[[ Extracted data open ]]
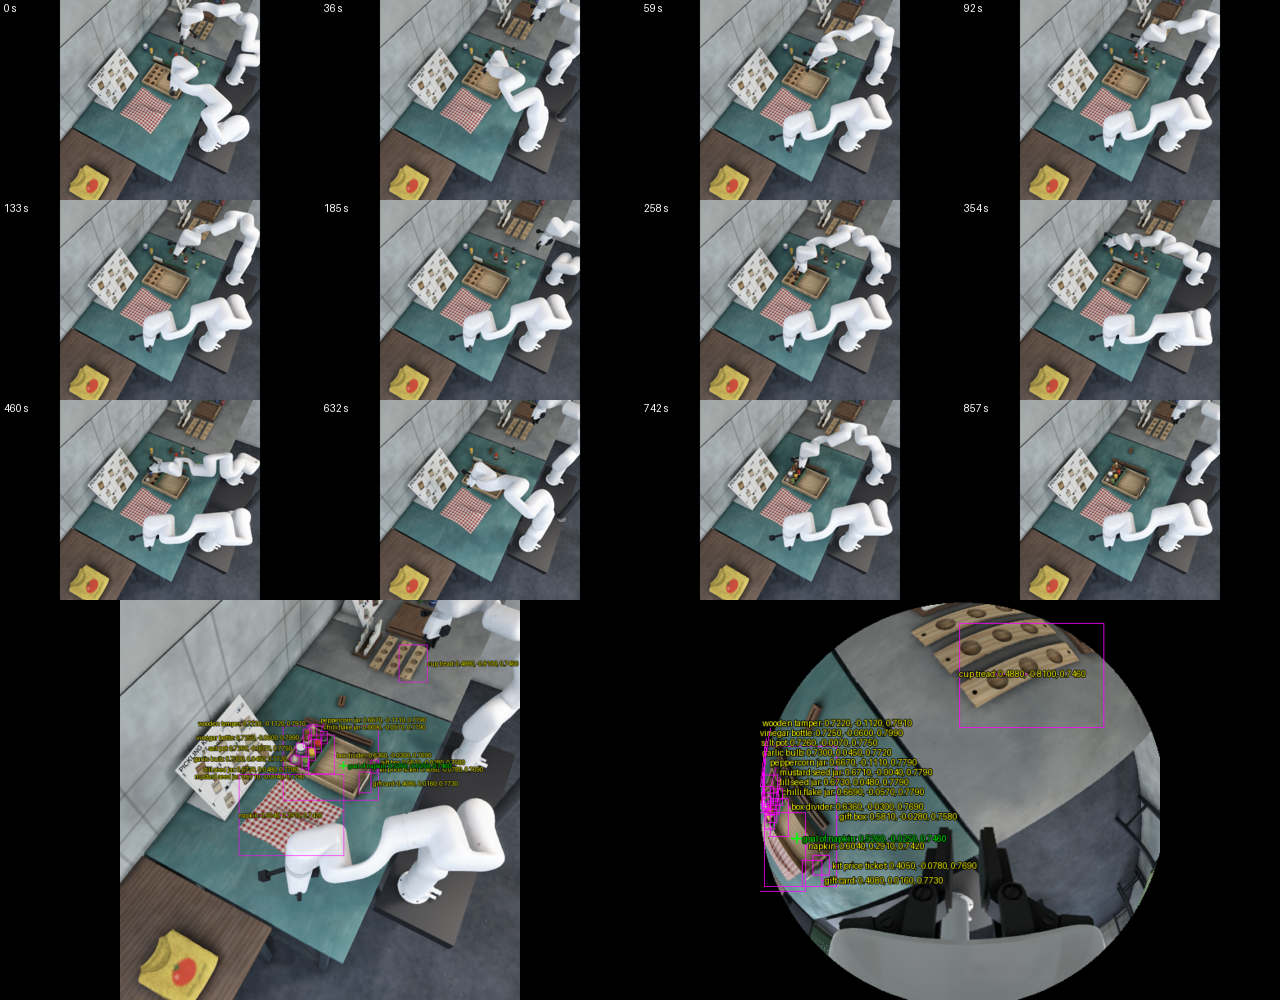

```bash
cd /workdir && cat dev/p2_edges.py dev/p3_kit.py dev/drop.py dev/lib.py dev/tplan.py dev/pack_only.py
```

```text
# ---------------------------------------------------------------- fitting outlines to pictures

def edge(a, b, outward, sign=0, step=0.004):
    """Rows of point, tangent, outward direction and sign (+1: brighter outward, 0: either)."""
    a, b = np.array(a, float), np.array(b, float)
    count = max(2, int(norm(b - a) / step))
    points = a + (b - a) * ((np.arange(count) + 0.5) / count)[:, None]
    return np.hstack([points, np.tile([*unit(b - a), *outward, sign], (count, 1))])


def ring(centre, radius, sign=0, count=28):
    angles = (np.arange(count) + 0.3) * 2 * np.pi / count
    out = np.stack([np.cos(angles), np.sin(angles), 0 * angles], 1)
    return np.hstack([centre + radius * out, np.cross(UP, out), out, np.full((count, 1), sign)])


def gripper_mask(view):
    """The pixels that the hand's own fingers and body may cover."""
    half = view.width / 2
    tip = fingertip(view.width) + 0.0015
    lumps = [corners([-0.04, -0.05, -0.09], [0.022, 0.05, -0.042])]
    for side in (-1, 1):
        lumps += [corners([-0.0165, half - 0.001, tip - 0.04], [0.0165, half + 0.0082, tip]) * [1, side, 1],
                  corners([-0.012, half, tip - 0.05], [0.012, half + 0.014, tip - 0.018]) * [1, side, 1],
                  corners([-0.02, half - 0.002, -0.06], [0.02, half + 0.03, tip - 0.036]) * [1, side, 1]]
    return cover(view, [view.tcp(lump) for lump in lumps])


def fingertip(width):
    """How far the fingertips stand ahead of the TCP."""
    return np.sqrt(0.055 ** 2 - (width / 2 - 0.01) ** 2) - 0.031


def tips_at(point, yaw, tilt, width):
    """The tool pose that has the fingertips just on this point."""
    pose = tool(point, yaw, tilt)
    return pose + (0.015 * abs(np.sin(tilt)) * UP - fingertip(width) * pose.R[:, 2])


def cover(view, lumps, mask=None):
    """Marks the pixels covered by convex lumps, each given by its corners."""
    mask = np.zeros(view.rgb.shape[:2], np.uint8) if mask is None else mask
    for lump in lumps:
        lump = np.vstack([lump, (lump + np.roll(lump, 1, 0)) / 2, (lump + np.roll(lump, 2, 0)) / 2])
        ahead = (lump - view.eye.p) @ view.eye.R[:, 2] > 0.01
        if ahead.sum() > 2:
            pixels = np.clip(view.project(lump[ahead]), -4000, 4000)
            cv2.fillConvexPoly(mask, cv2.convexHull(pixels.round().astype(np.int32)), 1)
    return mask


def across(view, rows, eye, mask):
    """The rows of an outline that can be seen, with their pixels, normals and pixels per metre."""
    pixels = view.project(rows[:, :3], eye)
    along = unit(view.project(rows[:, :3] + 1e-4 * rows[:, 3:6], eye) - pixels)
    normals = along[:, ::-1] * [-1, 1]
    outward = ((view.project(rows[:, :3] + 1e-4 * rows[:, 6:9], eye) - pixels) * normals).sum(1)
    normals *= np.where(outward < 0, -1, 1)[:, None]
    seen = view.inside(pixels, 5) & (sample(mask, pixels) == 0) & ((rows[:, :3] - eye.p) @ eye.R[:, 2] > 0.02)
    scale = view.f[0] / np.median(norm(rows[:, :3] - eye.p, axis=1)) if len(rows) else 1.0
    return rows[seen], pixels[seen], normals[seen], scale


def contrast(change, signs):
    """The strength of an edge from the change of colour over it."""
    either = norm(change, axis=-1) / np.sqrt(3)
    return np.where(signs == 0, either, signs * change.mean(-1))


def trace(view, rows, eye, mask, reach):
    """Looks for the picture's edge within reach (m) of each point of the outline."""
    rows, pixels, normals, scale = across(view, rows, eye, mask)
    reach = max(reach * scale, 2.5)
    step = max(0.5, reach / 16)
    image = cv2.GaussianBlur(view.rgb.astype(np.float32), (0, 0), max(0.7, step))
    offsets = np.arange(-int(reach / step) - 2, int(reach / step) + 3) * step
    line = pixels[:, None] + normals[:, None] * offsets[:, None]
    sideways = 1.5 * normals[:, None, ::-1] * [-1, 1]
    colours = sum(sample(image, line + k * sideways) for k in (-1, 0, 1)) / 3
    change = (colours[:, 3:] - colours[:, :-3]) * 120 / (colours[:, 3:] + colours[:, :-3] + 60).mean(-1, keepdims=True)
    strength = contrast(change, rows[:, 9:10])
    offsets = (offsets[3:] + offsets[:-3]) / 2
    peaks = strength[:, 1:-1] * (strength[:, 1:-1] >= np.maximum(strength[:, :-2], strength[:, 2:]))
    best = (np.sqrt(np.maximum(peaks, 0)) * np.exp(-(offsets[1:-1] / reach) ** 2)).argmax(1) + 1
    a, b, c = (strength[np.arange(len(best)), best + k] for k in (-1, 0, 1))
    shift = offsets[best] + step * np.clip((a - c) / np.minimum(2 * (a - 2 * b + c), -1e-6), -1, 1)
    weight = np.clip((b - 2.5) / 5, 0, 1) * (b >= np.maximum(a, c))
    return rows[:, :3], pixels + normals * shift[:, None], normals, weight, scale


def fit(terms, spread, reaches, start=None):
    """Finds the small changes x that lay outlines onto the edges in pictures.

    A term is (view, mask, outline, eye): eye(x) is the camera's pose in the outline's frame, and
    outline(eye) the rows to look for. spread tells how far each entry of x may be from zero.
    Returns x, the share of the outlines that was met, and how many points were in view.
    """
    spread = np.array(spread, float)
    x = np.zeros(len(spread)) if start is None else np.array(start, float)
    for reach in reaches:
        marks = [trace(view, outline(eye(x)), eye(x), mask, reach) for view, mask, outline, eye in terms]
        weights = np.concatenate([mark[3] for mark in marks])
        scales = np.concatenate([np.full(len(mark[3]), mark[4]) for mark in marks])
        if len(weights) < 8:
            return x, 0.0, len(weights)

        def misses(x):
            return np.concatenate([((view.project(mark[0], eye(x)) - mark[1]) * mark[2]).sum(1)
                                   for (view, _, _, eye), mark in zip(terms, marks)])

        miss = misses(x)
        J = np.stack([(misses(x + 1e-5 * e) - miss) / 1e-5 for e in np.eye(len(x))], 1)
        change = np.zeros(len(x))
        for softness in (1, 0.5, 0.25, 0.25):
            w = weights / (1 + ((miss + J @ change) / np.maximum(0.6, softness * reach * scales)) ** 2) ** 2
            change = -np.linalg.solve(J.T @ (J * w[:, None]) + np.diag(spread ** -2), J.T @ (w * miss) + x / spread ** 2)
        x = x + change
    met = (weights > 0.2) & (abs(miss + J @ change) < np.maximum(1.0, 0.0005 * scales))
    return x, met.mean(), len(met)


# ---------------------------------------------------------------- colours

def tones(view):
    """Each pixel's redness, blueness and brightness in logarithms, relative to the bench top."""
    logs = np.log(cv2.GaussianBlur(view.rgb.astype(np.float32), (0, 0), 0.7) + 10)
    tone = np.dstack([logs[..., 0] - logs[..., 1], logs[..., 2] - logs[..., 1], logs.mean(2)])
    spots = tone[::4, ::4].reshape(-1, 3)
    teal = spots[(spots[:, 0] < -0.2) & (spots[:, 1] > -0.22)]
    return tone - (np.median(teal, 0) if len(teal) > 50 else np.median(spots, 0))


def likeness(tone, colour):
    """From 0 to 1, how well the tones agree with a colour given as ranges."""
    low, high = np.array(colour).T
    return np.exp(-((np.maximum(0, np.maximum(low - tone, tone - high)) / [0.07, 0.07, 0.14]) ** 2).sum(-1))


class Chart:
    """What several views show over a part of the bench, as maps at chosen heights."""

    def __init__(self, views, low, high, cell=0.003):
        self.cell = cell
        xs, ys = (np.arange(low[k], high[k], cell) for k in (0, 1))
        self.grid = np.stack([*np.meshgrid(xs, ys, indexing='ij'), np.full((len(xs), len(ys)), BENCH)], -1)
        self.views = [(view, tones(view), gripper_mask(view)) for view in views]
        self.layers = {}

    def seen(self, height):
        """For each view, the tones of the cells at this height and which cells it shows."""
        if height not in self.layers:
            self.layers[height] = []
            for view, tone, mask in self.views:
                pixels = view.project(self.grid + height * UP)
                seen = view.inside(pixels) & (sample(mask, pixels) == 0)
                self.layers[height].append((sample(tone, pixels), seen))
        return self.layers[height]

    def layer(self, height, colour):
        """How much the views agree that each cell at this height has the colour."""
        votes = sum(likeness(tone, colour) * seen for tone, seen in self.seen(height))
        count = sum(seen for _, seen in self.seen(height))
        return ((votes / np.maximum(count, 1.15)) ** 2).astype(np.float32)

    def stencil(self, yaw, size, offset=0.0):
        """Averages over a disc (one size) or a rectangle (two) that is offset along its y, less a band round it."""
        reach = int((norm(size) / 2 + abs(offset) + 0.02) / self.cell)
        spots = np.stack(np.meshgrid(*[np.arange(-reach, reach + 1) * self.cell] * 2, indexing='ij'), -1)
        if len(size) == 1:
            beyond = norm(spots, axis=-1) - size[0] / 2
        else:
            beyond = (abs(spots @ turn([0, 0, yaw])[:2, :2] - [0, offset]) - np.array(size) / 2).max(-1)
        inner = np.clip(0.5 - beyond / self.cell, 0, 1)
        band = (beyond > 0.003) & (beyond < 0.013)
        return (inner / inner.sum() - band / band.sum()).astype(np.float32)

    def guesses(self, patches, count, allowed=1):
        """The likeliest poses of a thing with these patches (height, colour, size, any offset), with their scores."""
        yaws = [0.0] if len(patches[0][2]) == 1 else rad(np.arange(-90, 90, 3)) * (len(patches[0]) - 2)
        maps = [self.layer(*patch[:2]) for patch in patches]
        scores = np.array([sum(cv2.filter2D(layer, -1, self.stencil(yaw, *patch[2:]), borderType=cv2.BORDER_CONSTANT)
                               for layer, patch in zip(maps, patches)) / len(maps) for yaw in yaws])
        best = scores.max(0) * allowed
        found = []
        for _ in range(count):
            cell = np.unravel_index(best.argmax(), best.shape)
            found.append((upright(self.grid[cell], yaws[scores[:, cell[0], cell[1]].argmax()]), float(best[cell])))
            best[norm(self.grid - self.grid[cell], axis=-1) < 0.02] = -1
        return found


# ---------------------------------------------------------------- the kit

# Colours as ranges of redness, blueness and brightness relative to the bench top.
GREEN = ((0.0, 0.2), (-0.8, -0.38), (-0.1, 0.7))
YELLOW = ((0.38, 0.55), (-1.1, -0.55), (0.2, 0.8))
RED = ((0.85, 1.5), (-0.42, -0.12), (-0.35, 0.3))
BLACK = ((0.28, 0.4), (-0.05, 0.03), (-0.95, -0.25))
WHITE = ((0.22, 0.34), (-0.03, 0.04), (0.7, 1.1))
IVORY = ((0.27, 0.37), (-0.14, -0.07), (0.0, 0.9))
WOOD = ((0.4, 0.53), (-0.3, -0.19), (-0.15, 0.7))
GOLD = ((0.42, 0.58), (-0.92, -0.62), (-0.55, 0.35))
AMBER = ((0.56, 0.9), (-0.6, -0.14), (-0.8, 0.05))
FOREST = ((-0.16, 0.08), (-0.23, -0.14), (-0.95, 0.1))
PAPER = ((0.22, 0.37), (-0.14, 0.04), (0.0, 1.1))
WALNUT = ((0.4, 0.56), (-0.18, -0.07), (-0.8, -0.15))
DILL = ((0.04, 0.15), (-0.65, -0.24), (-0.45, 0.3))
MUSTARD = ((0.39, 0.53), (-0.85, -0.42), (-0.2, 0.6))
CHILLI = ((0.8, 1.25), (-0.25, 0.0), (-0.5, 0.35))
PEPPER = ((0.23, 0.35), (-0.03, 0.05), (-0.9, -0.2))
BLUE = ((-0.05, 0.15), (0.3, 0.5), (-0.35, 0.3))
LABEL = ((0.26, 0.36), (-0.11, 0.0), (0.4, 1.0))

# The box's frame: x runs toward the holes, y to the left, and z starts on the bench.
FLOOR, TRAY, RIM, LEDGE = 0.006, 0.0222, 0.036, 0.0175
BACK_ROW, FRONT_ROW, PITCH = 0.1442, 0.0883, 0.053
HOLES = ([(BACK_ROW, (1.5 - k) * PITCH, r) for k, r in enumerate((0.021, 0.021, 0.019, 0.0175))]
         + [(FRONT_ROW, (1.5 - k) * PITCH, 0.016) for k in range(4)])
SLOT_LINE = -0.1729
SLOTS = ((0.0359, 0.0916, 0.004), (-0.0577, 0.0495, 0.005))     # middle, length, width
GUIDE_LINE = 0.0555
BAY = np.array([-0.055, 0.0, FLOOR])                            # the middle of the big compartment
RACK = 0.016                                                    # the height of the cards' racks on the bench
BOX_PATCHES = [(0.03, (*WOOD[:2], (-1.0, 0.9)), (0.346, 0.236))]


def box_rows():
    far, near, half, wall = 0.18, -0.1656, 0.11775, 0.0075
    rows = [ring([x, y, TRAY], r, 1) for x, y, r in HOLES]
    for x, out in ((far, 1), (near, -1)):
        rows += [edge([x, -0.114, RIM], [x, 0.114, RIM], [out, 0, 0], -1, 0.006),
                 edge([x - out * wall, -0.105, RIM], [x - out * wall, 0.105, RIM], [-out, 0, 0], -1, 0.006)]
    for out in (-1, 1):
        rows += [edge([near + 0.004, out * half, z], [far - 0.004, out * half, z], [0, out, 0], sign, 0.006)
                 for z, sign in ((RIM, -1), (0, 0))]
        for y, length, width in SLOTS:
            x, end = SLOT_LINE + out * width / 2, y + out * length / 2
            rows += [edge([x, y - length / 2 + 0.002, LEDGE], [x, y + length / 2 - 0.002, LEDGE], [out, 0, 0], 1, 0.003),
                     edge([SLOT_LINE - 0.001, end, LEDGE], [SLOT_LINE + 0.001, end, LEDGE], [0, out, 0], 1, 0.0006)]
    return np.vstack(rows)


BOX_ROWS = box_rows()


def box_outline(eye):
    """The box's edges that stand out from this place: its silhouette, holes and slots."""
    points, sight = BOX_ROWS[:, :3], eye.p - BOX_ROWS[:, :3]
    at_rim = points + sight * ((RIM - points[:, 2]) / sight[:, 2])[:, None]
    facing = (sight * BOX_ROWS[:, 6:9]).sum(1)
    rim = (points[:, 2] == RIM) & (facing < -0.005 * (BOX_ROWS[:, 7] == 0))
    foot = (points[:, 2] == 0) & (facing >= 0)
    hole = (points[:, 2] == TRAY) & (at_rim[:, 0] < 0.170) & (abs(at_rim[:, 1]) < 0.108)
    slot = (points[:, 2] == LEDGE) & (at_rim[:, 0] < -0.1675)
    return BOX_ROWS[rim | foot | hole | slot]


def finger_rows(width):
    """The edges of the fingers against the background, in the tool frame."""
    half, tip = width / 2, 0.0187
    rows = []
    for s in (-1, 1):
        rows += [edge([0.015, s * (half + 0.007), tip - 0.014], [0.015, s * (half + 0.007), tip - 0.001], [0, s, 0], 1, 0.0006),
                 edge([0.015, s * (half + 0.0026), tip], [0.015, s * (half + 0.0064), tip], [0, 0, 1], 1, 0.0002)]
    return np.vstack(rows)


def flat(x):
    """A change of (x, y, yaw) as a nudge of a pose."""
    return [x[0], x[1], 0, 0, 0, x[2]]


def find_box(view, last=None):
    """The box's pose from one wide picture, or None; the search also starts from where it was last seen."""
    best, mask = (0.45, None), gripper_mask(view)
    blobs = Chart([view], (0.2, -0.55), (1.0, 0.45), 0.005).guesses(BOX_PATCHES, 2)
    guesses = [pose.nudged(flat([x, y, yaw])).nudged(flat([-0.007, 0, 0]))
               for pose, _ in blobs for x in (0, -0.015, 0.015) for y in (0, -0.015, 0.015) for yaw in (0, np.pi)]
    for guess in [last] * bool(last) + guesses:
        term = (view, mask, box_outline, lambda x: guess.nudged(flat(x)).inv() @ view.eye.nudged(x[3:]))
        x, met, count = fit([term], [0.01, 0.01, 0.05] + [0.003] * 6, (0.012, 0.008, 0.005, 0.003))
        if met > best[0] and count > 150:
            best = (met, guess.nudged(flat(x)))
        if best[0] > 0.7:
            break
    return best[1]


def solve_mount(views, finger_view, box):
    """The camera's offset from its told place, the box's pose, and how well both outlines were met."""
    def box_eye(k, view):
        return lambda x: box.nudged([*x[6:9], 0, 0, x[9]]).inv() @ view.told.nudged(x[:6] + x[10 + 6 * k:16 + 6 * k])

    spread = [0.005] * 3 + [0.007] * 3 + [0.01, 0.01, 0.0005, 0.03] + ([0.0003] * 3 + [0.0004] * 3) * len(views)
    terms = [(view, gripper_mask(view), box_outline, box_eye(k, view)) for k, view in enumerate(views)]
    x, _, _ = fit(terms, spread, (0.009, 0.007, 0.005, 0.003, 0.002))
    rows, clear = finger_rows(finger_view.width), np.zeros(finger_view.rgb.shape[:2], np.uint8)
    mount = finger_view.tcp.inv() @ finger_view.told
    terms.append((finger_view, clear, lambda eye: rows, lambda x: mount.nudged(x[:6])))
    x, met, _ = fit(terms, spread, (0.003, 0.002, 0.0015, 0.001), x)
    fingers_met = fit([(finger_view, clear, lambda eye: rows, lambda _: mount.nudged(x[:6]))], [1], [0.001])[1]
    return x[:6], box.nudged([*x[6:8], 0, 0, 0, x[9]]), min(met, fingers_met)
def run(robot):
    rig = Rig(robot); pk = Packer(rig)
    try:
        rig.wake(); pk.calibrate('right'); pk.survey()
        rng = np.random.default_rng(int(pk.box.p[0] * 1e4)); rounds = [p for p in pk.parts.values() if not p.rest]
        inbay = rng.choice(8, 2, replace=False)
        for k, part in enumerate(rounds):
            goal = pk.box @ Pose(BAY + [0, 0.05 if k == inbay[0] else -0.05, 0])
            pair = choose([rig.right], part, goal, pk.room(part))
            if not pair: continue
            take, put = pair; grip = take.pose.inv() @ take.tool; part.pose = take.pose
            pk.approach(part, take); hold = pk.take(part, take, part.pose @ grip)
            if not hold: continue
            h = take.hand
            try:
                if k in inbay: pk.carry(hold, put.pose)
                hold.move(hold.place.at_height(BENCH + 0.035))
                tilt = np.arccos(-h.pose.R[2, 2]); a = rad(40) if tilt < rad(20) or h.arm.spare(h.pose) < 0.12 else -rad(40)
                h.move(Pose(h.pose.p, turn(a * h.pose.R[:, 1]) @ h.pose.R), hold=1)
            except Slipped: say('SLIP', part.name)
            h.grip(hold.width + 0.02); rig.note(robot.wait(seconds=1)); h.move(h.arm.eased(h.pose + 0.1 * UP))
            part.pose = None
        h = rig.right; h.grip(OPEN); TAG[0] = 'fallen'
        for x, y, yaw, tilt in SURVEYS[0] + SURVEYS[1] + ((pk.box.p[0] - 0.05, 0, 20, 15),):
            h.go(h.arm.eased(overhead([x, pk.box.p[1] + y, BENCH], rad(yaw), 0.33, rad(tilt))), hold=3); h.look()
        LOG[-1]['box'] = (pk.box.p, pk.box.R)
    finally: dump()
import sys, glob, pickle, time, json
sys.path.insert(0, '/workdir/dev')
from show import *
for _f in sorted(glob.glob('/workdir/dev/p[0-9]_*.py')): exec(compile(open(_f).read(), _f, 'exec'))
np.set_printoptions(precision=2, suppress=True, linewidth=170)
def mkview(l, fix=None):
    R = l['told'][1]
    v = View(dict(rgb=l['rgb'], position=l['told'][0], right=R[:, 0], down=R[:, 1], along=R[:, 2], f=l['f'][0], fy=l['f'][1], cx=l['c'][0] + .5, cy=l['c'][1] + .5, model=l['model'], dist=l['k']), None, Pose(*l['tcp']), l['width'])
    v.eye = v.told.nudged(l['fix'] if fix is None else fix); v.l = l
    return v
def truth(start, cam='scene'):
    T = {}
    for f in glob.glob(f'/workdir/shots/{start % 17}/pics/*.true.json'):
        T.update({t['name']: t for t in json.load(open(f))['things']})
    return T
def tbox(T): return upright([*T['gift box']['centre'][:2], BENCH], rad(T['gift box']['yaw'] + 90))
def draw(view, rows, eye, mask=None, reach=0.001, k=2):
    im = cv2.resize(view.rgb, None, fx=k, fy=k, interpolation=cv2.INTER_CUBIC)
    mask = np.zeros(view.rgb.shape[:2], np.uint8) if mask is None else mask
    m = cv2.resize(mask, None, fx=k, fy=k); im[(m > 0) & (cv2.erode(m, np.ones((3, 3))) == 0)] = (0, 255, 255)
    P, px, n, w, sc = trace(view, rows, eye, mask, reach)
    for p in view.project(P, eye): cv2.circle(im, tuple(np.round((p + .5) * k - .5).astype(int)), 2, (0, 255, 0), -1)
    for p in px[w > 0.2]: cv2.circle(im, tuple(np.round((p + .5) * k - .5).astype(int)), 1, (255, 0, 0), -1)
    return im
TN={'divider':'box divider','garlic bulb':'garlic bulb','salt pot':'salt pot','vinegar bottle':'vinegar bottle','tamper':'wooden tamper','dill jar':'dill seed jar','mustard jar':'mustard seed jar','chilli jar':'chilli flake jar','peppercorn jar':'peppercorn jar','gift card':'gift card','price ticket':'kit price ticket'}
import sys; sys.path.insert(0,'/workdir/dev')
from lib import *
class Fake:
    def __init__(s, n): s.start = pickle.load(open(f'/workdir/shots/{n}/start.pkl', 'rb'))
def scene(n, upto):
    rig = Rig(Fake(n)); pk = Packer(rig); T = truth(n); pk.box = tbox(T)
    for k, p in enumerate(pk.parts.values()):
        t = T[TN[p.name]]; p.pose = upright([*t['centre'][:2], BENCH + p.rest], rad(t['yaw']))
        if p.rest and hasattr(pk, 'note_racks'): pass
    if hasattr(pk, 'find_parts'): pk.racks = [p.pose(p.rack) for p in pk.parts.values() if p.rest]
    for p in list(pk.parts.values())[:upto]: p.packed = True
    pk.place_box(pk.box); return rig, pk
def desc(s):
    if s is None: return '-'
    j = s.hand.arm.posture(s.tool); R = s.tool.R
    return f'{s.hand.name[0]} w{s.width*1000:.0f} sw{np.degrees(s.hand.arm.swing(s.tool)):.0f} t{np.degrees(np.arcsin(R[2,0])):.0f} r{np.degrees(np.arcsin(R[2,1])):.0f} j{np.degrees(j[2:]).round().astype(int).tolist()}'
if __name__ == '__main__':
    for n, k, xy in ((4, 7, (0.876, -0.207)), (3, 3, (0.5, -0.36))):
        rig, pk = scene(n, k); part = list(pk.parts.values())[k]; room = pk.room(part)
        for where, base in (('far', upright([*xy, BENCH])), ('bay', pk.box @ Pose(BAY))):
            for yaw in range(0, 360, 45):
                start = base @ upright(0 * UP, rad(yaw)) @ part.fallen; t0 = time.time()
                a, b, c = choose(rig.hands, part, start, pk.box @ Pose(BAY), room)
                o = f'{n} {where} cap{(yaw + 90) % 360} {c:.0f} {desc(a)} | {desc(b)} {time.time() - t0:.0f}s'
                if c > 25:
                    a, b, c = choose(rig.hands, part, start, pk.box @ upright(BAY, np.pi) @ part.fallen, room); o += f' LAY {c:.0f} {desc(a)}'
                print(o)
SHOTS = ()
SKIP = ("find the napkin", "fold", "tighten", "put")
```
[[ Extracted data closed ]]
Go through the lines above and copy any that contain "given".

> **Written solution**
    """Marks the pixels covered by convex lumps, each given by its corners."""
    """From 0 to 1, how well the tones agree with a colour given as ranges."""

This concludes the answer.